Which companies could benefit if terrestrial growth continues
The article argues that electric utility companies may be positioned to gain as AI load expands on the grid. One highlighted beneficiary is American Electric Power, which the article describes as operating the largest electricity transmission network in the U.S. and serving regions historically associated with large-scale energy development, including Texas, Oklahoma, Louisiana, and Appalachia. The report also mentions that the company has near-monopoly exposure to 765-kilovolt transmission infrastructure.

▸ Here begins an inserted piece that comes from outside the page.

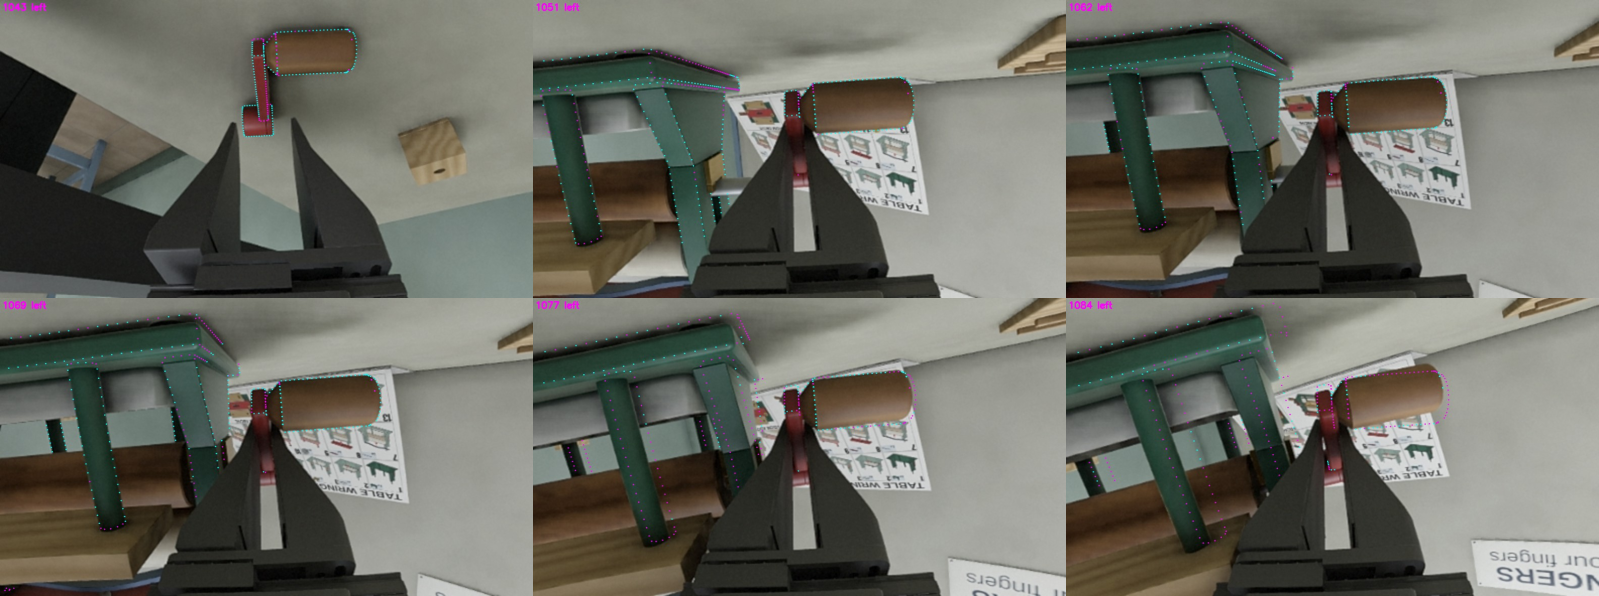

It further points to American Electric Power’s introduction of a “Data Center Tariff” in Ohio, where data center developers reportedly entered binding contracts for 5.6 gigawatts of data center load. The article frames this as a mechanism that can insulate the utility from financial repercussions if a project’s contracted capacity is not fully utilized or if a project is canceled.
For investors, the implication is straightforward: as long as most AI computing remains on land, grid operators with transmission reach and contractual structures that manage demand risk may capture more of the value from the buildout—even if orbital deployments remain a longer-dated option.
Investors watching this theme may focus next on grid expansion plans, utility permitting and rate structures for data center loads, and any further updates on orbital hardware development and launch economics. On the broader macro side, the pace of AI-related electricity demand, utility capital expenditure guidance, and upcoming energy-policy or regulatory decisions could shape how quickly the market re-prices utilities versus alternative infrastructure concepts.